Personal information
- Full name: Stephen Bulugu
- Date of birth: September 12, 2006 (age 19)
- Place of birth: Kenya
- Height: 1.84 m (6 ft 0 in)
- Position: Defender

Team information
- Current team: Nairobi City Stars
- Number: 22

Senior career*
- Years: Team / Apps / (Gls)
- 2003–2024: Muhoroni Youth / 15 / (3)
- 2024–: Nairobi City Stars / 27 / (0)

= Stephen Bulugu =

Tanzanian footballer

Stephen Bulugu is a Tanzanian professional footballer who plays as a left back or left sided centre back. He most recently featured for Muhoroni Youth in the Kenyan Premier League before signing with Nairobi City Stars ahead of the 2024–25 season.

==Career==
Bulugu earned recognition during the 2023–24 FKF Premier League season as a standout performer in defense.
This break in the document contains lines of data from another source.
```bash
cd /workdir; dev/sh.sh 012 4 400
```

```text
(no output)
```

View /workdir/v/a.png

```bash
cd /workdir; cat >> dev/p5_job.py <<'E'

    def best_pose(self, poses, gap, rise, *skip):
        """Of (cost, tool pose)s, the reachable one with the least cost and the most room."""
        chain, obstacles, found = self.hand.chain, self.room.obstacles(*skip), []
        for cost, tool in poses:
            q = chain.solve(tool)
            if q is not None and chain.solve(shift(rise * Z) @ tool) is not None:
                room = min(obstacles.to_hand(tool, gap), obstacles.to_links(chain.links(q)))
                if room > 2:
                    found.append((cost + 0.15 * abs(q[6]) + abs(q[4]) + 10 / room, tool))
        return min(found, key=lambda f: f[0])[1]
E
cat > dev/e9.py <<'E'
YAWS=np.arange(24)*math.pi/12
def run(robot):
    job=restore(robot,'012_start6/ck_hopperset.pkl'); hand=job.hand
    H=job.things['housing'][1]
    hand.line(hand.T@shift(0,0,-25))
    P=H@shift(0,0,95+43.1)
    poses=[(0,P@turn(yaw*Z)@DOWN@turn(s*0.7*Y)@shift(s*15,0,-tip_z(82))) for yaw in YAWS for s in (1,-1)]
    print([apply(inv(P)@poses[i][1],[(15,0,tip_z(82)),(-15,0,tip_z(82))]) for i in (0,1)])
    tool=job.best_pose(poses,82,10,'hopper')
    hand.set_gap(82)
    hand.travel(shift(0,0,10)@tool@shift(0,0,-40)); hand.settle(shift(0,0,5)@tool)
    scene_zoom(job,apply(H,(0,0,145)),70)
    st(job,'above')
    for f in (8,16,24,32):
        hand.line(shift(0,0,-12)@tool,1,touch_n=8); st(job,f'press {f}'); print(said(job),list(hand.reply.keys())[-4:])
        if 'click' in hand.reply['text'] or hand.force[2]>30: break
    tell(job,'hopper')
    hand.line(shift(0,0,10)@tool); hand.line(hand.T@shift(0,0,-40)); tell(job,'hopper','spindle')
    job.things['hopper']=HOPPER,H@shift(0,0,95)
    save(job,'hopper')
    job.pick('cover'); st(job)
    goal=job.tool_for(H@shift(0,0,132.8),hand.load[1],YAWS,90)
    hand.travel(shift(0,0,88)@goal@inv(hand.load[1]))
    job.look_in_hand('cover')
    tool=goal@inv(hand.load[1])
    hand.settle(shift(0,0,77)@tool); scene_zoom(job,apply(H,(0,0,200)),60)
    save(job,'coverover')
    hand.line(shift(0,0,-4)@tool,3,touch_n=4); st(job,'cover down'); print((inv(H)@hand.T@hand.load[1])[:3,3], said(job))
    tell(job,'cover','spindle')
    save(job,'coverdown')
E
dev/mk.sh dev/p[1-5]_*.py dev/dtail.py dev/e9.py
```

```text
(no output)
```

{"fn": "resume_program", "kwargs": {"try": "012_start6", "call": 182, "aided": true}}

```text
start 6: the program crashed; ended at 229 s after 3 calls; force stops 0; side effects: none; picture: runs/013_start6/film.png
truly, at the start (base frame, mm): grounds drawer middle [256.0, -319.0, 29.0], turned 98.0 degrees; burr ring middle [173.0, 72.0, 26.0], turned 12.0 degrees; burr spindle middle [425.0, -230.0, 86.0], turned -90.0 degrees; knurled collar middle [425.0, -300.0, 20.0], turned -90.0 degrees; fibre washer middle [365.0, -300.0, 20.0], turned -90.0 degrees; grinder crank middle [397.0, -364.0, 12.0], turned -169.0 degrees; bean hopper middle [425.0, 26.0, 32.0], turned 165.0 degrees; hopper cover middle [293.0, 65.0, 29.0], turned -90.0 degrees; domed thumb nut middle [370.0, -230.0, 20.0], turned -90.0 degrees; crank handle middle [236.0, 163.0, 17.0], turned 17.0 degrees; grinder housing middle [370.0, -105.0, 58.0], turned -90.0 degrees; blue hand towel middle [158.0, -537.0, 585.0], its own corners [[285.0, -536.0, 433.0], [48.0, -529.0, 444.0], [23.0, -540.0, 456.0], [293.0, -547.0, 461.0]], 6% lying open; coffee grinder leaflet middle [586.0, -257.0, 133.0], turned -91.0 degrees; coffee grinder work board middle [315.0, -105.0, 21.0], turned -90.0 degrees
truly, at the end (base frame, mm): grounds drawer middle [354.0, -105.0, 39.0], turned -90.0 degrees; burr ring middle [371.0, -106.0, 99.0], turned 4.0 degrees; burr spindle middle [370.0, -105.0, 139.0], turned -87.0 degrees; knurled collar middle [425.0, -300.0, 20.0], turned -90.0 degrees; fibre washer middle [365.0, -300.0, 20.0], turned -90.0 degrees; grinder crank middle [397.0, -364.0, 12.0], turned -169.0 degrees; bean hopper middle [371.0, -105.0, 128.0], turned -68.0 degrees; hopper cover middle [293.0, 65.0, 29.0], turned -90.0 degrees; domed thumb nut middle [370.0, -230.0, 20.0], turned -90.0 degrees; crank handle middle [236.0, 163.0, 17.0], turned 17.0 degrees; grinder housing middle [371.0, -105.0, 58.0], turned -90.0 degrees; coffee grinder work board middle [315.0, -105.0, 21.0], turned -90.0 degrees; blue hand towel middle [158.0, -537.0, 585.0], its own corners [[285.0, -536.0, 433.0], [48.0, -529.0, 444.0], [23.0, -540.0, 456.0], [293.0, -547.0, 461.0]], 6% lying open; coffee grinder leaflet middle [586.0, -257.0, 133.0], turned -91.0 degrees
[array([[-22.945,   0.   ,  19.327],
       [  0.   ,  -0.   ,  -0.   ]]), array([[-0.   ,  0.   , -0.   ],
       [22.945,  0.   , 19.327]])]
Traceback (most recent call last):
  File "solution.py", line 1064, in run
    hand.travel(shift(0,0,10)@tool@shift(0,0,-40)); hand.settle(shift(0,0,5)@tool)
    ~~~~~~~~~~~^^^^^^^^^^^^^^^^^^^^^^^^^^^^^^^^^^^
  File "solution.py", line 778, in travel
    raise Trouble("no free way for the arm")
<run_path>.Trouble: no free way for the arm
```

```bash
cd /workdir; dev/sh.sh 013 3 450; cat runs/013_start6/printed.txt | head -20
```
In March 2024, he was named Man of the Match in a crucial 1–1 draw against Kenya Police FC, praised for his pivotal defensive contributions and composure under pressure.

In September 2024, he transferred to Nairobi City Stars on a two year deal. He made his debut for Simba wa Nairobi in Machakos by clocking a full game against reigning Kenyan champions Gor Mahia on 28 Oct 2024. He went on to register total of 27 games in his first season at City Stars.